Compared to other parts in the world, food inflation has not been so bad in theUnited States, where food prices are expected to climb about 3 percent this year. But in the developing world — home to more than three quarters of the globe’s 6.9 billion people – soaring food prices have been a huge concern.
The U.N. Food and Agriculture Office’s index of global prices for meat, cereals and dairy foods has surged 37 percent in the first three months of 2011. Just this past weekend, U.S. Secretary of State Hillary Rodham Clinton addressed a meeting of the United Nations Food and Agriculture Organization (FAO), warning that global food shortages and spiraling prices could lead to widespread social unrest and political and economic destabilization.

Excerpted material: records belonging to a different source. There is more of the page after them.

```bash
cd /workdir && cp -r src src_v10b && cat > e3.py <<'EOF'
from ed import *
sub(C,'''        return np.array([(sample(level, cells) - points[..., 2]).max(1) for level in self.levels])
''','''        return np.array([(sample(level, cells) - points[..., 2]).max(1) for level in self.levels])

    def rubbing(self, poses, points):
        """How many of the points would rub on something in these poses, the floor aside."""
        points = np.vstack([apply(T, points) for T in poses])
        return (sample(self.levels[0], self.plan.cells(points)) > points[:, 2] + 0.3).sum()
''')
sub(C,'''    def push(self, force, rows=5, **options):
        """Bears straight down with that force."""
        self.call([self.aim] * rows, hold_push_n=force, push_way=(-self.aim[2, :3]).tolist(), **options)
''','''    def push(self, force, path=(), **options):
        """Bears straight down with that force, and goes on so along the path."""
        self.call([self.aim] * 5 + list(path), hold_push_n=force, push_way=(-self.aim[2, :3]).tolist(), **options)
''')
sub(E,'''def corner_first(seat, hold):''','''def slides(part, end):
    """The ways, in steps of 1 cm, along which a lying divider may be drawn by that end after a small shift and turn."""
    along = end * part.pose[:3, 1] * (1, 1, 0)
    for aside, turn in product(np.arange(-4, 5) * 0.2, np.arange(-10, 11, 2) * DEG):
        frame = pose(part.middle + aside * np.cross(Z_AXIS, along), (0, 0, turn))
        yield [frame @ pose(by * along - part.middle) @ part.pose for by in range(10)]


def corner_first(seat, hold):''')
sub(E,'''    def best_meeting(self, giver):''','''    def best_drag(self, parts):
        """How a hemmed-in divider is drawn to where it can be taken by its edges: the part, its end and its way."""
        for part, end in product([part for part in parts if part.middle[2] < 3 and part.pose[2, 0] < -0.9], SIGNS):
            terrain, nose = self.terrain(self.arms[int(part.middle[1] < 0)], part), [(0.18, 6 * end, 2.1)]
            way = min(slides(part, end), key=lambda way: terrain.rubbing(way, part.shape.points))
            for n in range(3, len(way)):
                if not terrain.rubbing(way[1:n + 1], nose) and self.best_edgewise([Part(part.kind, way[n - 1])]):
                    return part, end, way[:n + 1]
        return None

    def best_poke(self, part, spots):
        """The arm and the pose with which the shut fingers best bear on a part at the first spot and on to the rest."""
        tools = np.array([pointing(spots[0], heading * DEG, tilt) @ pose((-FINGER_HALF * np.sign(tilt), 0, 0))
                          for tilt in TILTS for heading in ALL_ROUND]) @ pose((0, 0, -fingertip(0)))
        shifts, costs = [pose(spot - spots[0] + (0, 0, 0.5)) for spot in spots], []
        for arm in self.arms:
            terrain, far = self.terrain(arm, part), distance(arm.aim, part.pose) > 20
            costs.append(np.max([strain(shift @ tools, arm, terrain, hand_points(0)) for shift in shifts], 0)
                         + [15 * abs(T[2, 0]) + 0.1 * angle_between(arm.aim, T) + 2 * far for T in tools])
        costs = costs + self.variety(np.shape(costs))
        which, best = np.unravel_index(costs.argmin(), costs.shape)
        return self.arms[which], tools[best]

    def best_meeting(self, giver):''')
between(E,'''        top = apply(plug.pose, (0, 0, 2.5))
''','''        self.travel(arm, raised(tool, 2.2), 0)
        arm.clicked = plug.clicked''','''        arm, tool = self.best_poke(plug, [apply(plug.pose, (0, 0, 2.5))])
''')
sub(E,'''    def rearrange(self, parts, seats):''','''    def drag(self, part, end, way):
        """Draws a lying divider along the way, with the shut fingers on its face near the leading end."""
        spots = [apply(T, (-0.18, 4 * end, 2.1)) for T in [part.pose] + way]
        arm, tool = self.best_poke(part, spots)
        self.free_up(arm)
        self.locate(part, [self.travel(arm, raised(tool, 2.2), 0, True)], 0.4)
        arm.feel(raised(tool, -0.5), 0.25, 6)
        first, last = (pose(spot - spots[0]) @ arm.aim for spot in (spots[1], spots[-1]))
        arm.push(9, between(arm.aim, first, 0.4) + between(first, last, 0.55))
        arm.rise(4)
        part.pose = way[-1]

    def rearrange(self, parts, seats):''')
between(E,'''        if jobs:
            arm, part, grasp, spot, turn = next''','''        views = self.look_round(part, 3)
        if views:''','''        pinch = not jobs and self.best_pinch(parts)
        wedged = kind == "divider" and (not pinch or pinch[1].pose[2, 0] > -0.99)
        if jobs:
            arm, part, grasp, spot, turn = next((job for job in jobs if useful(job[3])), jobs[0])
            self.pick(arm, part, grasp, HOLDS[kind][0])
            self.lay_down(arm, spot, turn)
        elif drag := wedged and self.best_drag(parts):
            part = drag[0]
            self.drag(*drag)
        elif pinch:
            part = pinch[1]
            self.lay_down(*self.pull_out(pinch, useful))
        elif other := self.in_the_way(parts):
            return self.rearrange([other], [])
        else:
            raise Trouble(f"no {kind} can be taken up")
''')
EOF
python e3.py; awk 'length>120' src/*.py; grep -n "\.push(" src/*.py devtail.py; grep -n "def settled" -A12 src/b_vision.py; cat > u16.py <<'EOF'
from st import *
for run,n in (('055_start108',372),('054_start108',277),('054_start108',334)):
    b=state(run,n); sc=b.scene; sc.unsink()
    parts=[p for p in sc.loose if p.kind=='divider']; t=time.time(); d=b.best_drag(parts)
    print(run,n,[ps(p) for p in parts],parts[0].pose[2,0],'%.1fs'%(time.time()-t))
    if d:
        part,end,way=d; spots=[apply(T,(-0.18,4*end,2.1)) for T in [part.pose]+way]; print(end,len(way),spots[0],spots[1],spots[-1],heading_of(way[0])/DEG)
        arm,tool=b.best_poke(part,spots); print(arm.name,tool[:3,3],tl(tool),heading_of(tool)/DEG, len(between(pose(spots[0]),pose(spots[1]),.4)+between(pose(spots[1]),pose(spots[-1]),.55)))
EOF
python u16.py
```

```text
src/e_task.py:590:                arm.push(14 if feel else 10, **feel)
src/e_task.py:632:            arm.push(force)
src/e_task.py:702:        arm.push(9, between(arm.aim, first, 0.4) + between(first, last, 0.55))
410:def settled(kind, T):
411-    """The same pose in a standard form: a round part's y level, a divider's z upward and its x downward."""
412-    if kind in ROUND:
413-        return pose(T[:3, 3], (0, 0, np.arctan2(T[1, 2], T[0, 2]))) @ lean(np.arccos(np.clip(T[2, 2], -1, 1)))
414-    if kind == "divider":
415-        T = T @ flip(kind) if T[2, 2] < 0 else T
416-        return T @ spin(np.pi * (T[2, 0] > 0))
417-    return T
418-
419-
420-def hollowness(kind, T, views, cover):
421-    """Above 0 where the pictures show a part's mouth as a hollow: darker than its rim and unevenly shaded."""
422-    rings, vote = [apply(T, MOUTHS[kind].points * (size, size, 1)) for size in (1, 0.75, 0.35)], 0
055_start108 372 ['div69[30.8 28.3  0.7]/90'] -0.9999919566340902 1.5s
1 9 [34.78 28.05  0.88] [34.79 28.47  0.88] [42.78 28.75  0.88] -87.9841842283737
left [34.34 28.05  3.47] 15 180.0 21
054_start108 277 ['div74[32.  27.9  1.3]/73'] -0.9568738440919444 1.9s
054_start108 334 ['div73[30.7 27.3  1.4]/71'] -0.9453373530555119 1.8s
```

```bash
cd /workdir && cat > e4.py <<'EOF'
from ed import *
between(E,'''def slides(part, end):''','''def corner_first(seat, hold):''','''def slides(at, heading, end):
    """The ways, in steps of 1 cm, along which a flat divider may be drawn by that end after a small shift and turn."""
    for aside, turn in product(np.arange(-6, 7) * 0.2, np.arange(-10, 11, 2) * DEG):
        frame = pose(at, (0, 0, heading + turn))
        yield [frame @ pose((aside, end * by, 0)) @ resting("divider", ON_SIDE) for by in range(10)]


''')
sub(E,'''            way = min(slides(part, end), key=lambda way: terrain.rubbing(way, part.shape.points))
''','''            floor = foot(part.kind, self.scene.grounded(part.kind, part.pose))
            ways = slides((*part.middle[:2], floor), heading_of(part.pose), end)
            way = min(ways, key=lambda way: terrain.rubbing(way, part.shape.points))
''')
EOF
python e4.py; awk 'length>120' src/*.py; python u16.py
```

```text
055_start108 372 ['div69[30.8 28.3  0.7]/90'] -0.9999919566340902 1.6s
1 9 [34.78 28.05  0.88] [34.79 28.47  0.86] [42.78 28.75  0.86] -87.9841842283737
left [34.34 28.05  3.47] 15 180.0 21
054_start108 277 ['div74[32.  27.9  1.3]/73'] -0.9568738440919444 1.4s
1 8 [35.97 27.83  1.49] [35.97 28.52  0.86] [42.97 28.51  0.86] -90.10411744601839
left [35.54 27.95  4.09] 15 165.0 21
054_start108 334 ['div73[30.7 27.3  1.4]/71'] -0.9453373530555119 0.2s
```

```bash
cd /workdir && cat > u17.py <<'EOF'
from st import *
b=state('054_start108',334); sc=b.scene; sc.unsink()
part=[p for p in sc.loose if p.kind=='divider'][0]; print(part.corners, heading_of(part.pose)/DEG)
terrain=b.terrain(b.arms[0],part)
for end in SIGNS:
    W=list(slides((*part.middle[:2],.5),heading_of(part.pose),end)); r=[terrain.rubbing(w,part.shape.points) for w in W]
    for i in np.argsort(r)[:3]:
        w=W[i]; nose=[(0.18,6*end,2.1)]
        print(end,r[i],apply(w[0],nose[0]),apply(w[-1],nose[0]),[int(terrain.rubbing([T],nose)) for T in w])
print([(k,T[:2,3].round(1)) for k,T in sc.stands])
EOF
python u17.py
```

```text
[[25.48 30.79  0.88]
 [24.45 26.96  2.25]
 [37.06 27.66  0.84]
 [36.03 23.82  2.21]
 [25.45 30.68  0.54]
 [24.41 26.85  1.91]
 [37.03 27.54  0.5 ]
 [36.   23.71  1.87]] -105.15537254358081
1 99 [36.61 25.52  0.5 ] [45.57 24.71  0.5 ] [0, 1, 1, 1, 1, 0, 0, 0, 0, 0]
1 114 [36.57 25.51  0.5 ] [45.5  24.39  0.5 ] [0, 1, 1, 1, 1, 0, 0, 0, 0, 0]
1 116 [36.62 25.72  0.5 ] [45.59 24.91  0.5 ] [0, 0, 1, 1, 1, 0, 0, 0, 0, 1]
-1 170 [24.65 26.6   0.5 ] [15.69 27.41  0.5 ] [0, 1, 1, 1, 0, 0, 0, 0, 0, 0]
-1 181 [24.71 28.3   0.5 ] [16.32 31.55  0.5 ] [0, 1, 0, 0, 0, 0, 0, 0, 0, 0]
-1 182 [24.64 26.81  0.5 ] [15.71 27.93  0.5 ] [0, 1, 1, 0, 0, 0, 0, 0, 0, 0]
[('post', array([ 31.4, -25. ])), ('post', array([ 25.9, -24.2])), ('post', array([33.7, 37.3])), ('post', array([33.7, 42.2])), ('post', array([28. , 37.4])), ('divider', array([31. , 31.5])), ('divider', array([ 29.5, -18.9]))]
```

Food prices were up 20.7 percent in April in Egypt, compared to the same month last year. Surging food prices were widely seen as a key trigger for the mass uprisings that ousted Mubarak in February.
The Old Blueberry Factor
In China, the second largest economy in the world, prosperity and a fast-growing middle class have cultivated more sophisticated and exotic tastes. Luxuries such as blueberries, avocado, and asparagus, recently unattainable to all but the wealthiest, are now widely available in China’s big cities. And it is the big cities, particularly the coastal cities, where farm workers have flocked by the millions to seek factory and service jobs.
This rising affluence and dwindling rural labor poor has resulted in a supply pinch that sent food prices up 11.7 percent in March in China from the year before, adding to months of steep increases.
A host of other factors are also blamed for food prices hikes worldwide, including rising oil prices and shrinking land for cultivation because of pollution and encroachment by industry.
Now what does this mean to me?
So why does this matter to you in Philadelphia or to you in Atlanta, or to me in Red Oak, Texas? What it means to you is always a good question. And it just wouldn’t be right to leave you hanging.
So let me answer that question by quoting veteran investor Jim Rogers, who made some very interesting comments last week to CNBC. Mr. Rogers predicts that in the long term rising commodity prices are about to make a group of people in the United States very wealthy.
“If I were you I would think about becoming a farmer. You buy land and learn how to farm,” said Rogers. “In my view it’s going to be a spectacular way to make money … This is where the great fortunes are going to be made in the future.”
Rogers said the world may experience gigantic food crises in the next few years, because we are facing shortages of everything, including farmers.
“The average age of the farmers in state “X” is 58. In 10 years, they’re going to be 68 if they’re still there. This is happening all over the world. In Japan, there are vast fields that cannot be farmed. The Japanese government has just started to go, “What are we going to do?” They started to even bring in Chinese farmers as an experiment to farm the fields,” said Rogers.
“So farmland worldwide is going to go up in price, certainly inAmerica. And agriculture is going to be one of the most exciting professions in the next 10, 20 years. It’s going to be the farmers driving the Lamborghinis going forward, not the stock brokers.”
Lamborghinis in Red Oak. Now that will be a sight to see. Maybe I should learn how to drive a tractor. And here’s why:
The FAO projects of an increase of 2.3 billion in the world population by 2050 – to more than 9 billion. Nearly all of that growth is expected to come from developing countries. This population growth will require a 70 percent increase in global food production, with needs in developing nations nearly doubling.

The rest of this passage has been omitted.